Did you know that 95% of the Welsh population answers to 39 names. So pretty much you'll have a lot of Jacks, Rubys, Megans, and Bruces (that last one was a Monty Python reference). Some creativity wouldn't hurt. Maybe we could send a few of the left-over hippies over there to populate the region with some Hopes, Rainbows, Destinies, or Prudences. Wouldn't be too hard, just put on a Grateful Dead concert there.

In other news, Hilary used to be a boys name. Hillary Clinton is bringing that back.

Wednesday, March 10, 2010

Poopypants

Another beautiful day. This is mother nature's way of foreshadowing the months of rain to come.

I've come up with a theory about the human nature based solely on the English lexicon.

If the words we have
Are any indication,
We hate each other.


Think about it. Try to think of all of the insulting nouns that you can. Asshole, slut, whore, bitch, jackass, twat, dumbass, smartass, moron, retard, idiot, nerd, noob, crybaby, hussy, pussy, wussy, poopypants, buttface, and the list goes on and on. Now, try to think of an equivalent list of compliment nouns. Umm... nice-guy, kind-soul, hard-worker... and that's all I've got. Seriously, either human beings absolutely hate each other, or we just can't bring our selves to compliment one another. Well, both of those are kind of true. So yes, judging by what words are available to us, I'd say that the fact that we can never have enough insults (and turn to insulting others' mothers) is testament to human beings' natural hatred.

Friday, March 5, 2010

Leeches!

The sky is blue today!

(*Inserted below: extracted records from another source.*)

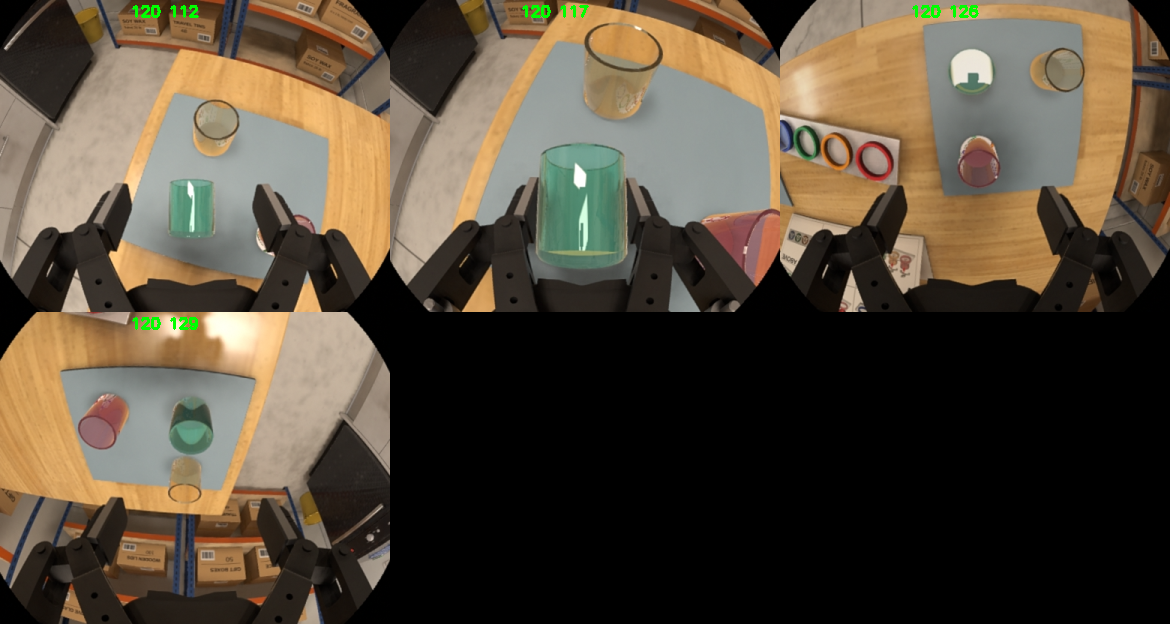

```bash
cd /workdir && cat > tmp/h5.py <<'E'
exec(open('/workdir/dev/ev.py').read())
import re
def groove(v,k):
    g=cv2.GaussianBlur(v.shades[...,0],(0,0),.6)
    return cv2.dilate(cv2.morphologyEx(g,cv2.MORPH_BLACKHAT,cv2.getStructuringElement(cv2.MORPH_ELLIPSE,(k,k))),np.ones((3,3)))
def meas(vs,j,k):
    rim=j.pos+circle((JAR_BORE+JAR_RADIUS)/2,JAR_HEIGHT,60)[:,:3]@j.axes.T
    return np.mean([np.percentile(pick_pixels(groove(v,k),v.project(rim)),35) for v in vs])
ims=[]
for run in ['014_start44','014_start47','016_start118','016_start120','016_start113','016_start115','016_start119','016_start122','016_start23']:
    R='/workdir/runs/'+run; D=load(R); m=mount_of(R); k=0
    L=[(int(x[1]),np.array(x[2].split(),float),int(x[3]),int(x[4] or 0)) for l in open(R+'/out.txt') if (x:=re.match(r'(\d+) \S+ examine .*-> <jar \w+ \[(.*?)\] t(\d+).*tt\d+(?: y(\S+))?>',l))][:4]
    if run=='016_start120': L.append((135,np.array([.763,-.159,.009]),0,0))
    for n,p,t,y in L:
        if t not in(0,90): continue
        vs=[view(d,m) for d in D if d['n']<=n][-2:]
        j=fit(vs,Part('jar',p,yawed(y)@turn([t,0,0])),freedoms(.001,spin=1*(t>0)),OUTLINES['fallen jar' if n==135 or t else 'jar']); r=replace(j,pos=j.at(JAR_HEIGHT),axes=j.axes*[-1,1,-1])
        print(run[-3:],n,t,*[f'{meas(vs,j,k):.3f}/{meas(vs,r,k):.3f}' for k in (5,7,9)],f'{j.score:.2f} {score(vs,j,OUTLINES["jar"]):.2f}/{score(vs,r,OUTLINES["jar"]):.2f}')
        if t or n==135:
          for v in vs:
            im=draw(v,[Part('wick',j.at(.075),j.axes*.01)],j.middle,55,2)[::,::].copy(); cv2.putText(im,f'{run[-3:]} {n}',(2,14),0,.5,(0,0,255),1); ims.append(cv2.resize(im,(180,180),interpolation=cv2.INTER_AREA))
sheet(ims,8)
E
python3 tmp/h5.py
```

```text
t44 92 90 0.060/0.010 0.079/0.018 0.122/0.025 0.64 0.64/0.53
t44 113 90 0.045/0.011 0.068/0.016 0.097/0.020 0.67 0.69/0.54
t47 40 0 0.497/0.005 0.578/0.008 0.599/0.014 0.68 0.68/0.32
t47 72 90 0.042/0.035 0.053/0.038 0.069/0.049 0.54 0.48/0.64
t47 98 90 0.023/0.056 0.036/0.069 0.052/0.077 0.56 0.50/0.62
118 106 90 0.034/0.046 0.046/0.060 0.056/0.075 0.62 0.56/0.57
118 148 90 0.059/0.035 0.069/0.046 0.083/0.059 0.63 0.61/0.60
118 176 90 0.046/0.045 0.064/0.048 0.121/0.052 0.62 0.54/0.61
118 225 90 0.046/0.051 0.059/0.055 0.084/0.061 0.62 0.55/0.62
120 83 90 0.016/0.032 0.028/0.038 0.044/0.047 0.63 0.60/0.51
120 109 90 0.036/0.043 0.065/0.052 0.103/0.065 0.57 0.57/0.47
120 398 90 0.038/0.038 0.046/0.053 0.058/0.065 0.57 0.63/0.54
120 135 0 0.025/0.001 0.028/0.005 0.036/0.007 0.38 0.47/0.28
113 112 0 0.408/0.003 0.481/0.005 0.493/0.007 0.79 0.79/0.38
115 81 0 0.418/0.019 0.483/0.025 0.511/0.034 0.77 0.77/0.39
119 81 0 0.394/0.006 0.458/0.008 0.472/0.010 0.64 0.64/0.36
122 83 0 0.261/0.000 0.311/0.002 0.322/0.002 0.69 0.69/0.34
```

I cannot believe it! It was blue for most of the day yesterday too, but two days in a row? What an honor for the sun to have graced us with its presence. Probably the 3rd day of it since we got back.

It's Friday. Finally. And I sure am glad.

The other day in my etymology class, I learned something (well, a large number of things) interesting about word histories. The word "leech" used to refer to doctors, and what we now know as leeches are only dubbed so because doctors would use them in their practice of "medicine" (if you could call it that). I have a haiku about this.

Though leech may not mean
Doctor, that doesn't mean that
Doctors aren't leeches


Really, have you been to a doctor's office lately? It's insurance this, copay that. You get scheduled for the same time as 6 other patients, your doctor ends up being an hour late and then spends five minutes with you. They really are leeches, trying to suck the money out of you and as many other patients as possible with as little effort as possible. Of course, not all doctors are leeches. It varies from office to office, and profession to profession. For instance, in a pediatrician's office, they most likely won't be time leeches because that's exactly what the kids want to happen (and we can't have that). On the other hand, in a primary care office they'll use all sorts of tricks such as misdirection to make your appointment as short as possible ("hey, look a bear!" the doctor then runs out of the room). And then there are doctors who I'm pretty sure are actual leeches, considering the sheer amount of blood they take.